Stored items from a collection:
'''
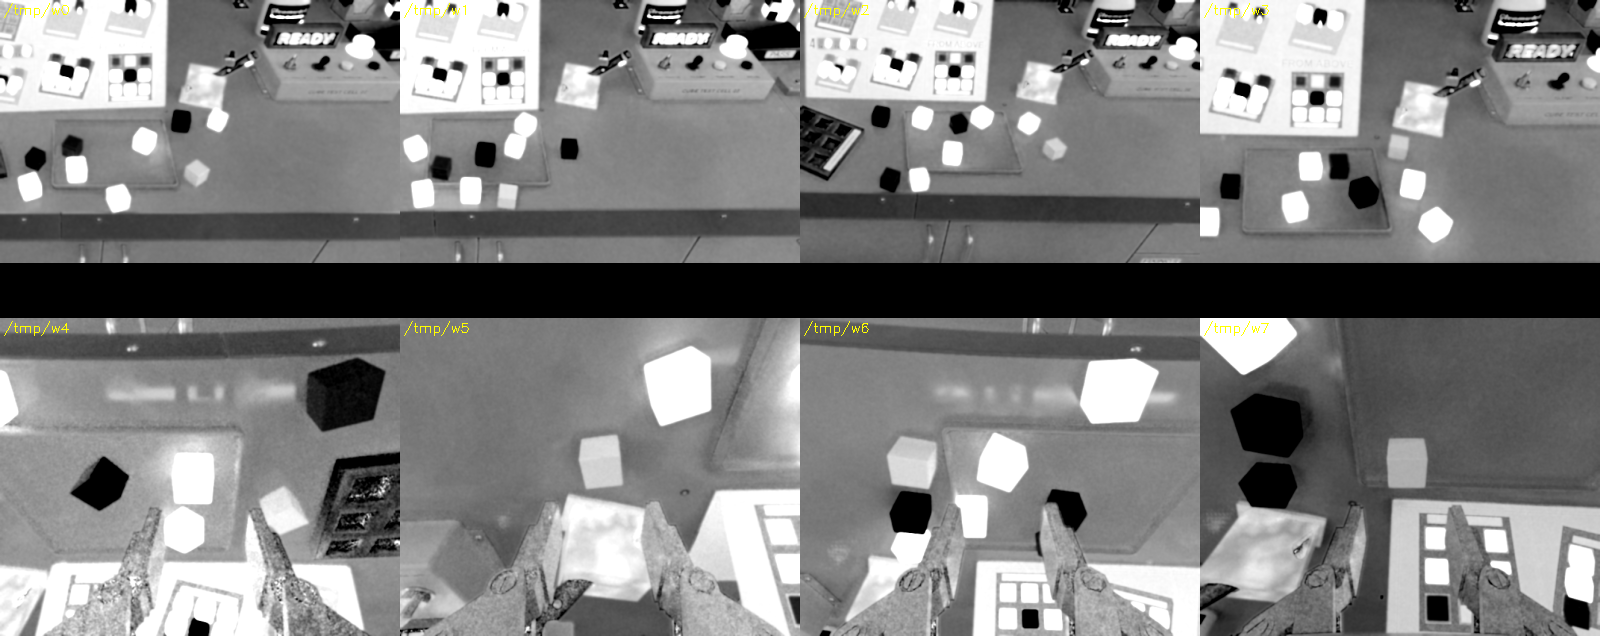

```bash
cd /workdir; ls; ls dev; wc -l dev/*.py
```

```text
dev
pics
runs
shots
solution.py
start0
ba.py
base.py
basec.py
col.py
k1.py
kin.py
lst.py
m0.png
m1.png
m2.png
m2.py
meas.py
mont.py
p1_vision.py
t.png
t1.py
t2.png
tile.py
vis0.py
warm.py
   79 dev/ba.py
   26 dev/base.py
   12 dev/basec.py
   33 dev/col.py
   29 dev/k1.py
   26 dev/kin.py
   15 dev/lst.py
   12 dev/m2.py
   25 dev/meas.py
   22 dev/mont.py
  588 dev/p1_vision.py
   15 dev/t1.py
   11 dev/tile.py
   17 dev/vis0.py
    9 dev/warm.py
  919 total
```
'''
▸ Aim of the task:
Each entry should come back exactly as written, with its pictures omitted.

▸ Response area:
```bash
cd /workdir; ls; ls dev; wc -l dev/*.py
```

```text
dev
pics
runs
shots
solution.py
start0
ba.py
base.py
basec.py
col.py
k1.py
kin.py
lst.py
m0.png
m1.png
m2.png
m2.py
meas.py
mont.py
p1_vision.py
t.png
t1.py
t2.png
tile.py
vis0.py
warm.py
   79 dev/ba.py
   26 dev/base.py
   12 dev/basec.py
   33 dev/col.py
   29 dev/k1.py
   26 dev/kin.py
   15 dev/lst.py
   12 dev/m2.py
   25 dev/meas.py
   22 dev/mont.py
  588 dev/p1_vision.py
   15 dev/t1.py
   11 dev/tile.py
   17 dev/vis0.py
    9 dev/warm.py
  919 total
```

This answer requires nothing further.